ANALYSES

« Il faut se rapprocher de la Russie »

Presse
18 novembre 2015
Peut-on continuer à combattre à la fois Daesh et Bachar al-Assad, ou faut-il hiérarchiser nos ennemis et nos cibles ?
Il y a apparemment une hiérarchie. On souhaite la disparition des deux et on pense qu’aucun des deux ne doit rester. Mais, pour l’instant, on ne combat pas Bachar al-Assad militairement, on le combat politiquement. Il n’y a pas de bombardement français sur les sites ou les troupes de Bachar al-Assad, alors qu’il y en a sur les troupes de Daesh. On peut dire que, dans les deux cas, le slogan reste le même : ni Bachar al-Assad, ni Daesh. Mais, d’un point de vue opérationnel, dans la mesure où la France a été frappée par Daesh, elle attaque Daesh militairement.

Faut-il s’allier avec Vladimir Poutine ?
Oui, parce que lui aussi a été atteint avec l’attentat de l’avion russe au-dessus du Sinaï (Égypte). Et, de toute façon, on sait très bien qu’il n’y aura pas de solution en Syrie sans la Russie. Il ne s’agit pas d’une alliance en tant que telle, mais d’une coalition de circonstance. Il est nécessaire de se rapprocher de la Russie parce que, sur ce dossier-là, on ne peut espérer trouver une solution à l’encontre de la Russie. Même si les points de vue ne sont pas toujours les mêmes, même si on peut avoir des divergences, comme sur le sort à réserver à Bachar al-Assad.

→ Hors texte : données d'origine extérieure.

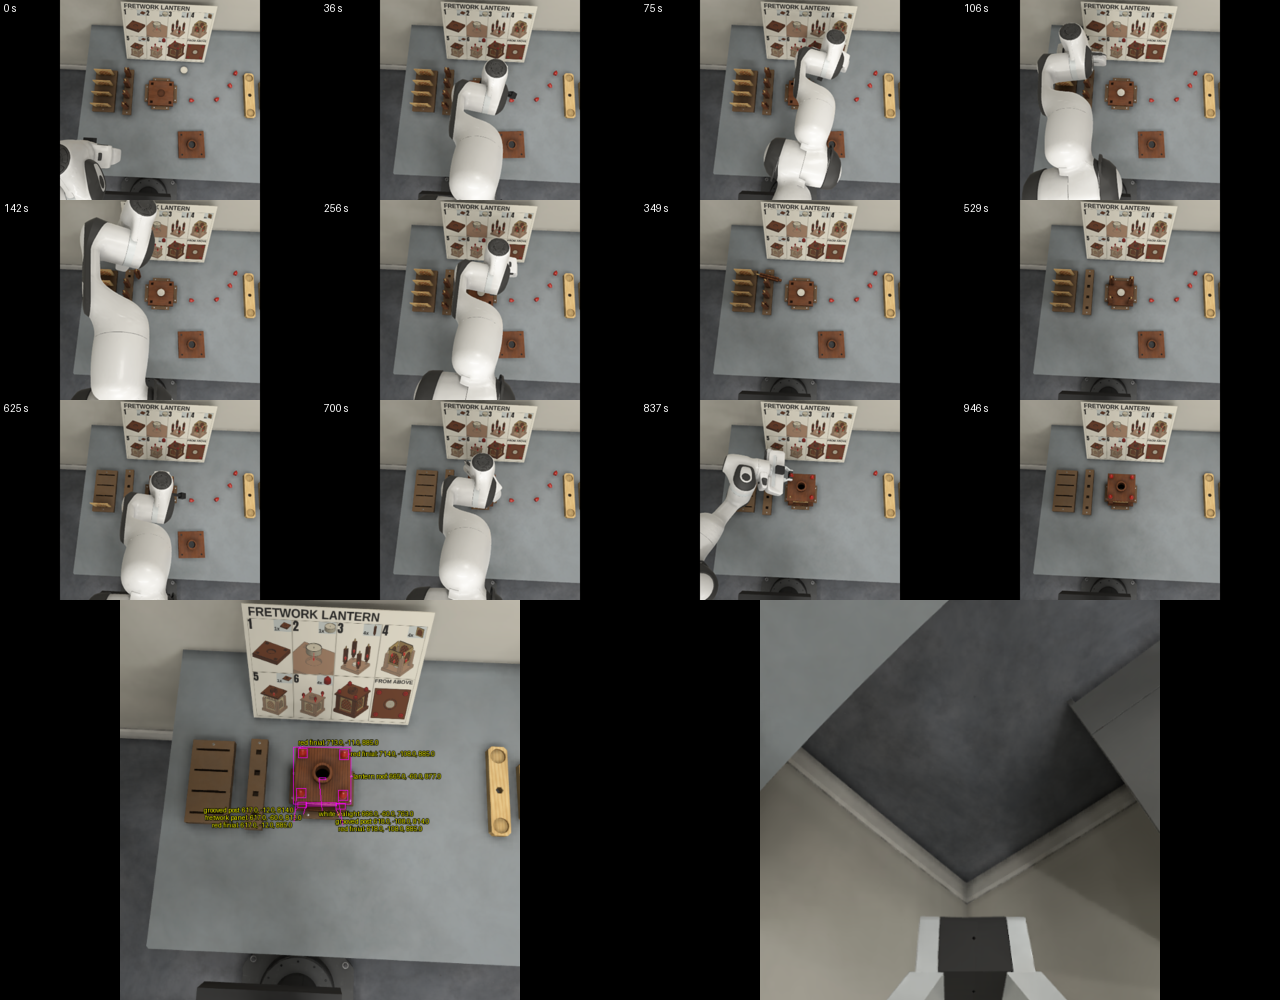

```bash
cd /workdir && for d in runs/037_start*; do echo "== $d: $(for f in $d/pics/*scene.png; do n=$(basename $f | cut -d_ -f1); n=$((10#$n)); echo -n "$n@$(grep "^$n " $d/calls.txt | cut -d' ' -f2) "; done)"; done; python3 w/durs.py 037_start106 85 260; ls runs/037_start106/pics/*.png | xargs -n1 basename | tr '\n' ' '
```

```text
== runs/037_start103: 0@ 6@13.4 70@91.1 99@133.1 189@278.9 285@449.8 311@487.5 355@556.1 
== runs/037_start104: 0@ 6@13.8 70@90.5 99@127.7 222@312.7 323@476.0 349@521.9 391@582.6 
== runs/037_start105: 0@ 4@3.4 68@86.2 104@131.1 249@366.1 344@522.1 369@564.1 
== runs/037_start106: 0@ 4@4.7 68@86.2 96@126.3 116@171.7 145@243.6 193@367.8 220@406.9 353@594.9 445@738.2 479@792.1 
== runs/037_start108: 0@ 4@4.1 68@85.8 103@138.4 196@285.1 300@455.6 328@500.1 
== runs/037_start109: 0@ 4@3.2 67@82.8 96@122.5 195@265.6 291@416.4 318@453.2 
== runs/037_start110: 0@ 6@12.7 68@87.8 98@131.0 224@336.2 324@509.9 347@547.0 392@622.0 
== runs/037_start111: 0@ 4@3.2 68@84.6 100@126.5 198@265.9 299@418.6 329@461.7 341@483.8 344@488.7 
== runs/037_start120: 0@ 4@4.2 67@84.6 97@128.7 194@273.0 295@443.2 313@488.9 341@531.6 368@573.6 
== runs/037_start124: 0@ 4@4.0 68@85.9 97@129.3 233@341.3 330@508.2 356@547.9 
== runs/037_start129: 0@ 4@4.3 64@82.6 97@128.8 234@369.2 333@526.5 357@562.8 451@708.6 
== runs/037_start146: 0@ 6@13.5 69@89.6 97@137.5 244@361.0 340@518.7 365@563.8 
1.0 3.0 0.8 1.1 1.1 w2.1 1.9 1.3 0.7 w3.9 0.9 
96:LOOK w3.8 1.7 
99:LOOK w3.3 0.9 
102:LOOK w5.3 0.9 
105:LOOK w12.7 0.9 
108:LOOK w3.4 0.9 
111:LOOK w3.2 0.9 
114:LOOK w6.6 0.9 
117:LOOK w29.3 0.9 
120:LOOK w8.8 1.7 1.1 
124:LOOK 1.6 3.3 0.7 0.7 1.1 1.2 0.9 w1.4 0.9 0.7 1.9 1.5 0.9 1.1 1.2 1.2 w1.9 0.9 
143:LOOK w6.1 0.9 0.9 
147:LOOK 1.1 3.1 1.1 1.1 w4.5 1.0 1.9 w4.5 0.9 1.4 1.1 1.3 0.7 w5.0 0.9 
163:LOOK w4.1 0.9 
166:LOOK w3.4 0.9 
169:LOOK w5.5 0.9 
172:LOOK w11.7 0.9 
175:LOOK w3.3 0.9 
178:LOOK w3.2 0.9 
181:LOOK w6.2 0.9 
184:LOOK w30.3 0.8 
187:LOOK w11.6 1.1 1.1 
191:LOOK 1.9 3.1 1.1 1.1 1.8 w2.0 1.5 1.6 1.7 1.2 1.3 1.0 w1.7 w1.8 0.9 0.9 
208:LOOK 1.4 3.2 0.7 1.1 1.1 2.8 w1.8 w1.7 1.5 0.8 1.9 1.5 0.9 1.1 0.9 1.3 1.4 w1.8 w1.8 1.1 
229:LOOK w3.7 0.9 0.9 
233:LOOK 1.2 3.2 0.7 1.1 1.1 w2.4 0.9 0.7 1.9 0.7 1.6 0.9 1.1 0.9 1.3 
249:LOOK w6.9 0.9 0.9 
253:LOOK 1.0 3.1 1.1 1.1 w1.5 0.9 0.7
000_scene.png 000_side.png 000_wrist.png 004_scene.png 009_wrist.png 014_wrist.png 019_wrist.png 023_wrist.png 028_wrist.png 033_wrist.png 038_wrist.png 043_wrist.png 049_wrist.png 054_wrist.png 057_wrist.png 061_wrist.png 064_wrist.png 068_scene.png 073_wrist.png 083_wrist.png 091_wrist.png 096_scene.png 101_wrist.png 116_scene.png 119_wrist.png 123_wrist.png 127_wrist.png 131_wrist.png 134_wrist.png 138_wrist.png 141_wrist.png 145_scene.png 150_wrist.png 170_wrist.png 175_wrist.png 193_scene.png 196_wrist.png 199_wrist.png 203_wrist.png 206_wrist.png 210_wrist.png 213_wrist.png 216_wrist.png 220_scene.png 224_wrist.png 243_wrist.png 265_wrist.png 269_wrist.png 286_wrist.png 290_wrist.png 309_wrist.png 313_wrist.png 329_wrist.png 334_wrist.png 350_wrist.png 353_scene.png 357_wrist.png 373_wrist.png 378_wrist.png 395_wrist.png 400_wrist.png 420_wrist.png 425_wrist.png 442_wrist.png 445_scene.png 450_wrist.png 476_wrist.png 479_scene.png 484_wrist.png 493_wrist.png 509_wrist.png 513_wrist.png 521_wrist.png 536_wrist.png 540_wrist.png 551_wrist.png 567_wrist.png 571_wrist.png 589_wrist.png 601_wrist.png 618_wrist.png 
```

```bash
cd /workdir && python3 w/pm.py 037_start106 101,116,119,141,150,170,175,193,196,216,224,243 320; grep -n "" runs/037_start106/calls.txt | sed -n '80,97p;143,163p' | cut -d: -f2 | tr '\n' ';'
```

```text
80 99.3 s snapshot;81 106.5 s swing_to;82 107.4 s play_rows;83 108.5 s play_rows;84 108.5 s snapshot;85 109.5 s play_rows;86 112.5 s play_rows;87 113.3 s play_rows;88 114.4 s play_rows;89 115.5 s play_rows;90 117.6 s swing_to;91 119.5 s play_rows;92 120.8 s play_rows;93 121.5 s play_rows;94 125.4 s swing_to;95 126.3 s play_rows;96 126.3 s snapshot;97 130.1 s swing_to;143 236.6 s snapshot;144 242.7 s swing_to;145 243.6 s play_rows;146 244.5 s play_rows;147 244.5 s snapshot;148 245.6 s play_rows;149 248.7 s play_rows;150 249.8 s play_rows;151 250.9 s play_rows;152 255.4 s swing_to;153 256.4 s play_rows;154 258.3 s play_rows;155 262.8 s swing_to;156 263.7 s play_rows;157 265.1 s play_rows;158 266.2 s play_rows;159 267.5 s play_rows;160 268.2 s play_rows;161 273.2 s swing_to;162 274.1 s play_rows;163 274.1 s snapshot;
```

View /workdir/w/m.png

Peut-on lutter efficacement contre Daesh en s’appuyant sur des alliés aussi peu sûrs que le Qatar et l’Arabie saoudite ?
On peut penser qu’ils sont fiables, parce que, quelle qu’ait été leur attitude par le passé, ils sont aujourd’hui directement menacés par Daesh. Ils n’ont donc pas tellement le choix. Je dirais même que, s’il doit y avoir une intervention terrestre, elle doit être le fait des États sunnites de la région et certainement pas le fait d’États occidentaux. Si on veut être efficace sur le long terme, il faut s’appuyer sur les pays du Golfe, sur la Turquie, et avoir des consultations serrées avec l’Iran.

Comment analysez-vous le rôle joué par la Turquie d’Erdogan ?
On sait très bien que la Turquie n’a pas tout à fait contrôlé sa frontière puisque son objectif numéro un était le départ de Bachar al-Assad et que la Turquie, elle aussi, a été atteinte dans sa chair, victime d’attentats meurtriers. La Turquie est ainsi désormais de notre côté, même s’il y a une dimension kurde particulière que l’on ne peut pas ignorer, mais dont il faut parler avec les Turcs.